The National Park Service was supposed to be the D-Day Memorial's lifeline.

In 2009 the monument was strapped for cash and leaders believed a government takeover was the best option to keep the site open.

Today money is still tight, but a hand-up from Washington doesn't sound like a good idea anymore.

"After a while we realized that it wasn't the best fit for us, and we looked at other avenues," said memorial president,  April Cheek-Messier.

In deciding not to take over the memorial, the National Park Service noted that the landmark has efficient leadership, and offers a wide variety of events and educational programs.  Due to limited funding, NPS officials felt the government might not be able to replicate what was already offered at the Bedford landmark.
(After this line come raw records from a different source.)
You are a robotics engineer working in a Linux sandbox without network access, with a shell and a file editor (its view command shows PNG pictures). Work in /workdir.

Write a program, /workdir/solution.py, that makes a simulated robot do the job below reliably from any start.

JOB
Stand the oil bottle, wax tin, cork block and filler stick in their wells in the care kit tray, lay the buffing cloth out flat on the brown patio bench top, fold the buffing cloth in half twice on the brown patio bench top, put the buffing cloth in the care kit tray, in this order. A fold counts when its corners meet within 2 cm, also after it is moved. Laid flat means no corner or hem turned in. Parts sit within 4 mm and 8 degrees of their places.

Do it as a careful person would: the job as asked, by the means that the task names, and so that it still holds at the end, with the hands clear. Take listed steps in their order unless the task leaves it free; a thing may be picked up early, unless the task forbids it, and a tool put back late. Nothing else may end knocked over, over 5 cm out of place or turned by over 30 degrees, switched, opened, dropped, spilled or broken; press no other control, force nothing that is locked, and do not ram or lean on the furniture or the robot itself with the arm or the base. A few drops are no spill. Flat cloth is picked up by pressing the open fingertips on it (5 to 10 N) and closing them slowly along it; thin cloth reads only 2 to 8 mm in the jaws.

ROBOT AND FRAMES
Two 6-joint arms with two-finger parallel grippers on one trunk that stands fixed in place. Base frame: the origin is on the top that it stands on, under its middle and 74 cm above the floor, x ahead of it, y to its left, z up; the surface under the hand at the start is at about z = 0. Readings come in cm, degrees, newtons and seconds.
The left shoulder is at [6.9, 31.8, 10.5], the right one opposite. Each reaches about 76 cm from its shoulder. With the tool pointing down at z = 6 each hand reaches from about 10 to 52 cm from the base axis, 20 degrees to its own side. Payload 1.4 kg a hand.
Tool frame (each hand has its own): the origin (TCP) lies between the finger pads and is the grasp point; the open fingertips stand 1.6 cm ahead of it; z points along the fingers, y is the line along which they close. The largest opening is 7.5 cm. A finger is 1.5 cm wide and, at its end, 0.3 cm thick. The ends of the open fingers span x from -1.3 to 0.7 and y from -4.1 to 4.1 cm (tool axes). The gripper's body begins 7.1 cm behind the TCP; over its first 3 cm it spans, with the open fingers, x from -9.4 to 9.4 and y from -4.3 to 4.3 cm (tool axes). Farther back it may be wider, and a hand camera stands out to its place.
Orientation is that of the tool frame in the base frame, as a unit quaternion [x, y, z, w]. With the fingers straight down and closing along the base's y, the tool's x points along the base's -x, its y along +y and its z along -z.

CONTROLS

The memorial organization will remain private.  That will give leaders more flexibility to plan and hold large events, which they hope will increase the landmark's visibility and it's base of donors.

"We really want to become much more national than we are now," said Cheek-Messier.

A connection with the park service would have given the memorial more visibility, but tourism officials like Sergei Troubetzkoy believe the attraction will be fine on its own.

"I don't think it's going to have a huge effect on the memorial," said Troubetzkoy, Bedford's director of tourism.  "Maybe in the long term it will (have an impact), but I don't expect us to see much of a change."

Memorial leaders now plan to put a greater focus on marketing and fundraising.  They hope large donors will step in to not only keep the monument open, but help develop new projects like an education center, which has been discussed for more than a decade.

"We need support and we want to let our veterans who come for the 70th anniversary this summer know that this monument will be here for generations to come," Cheek-Messier said.

The memorial currently receives no federal or state funding and relies solely on donations to remain open.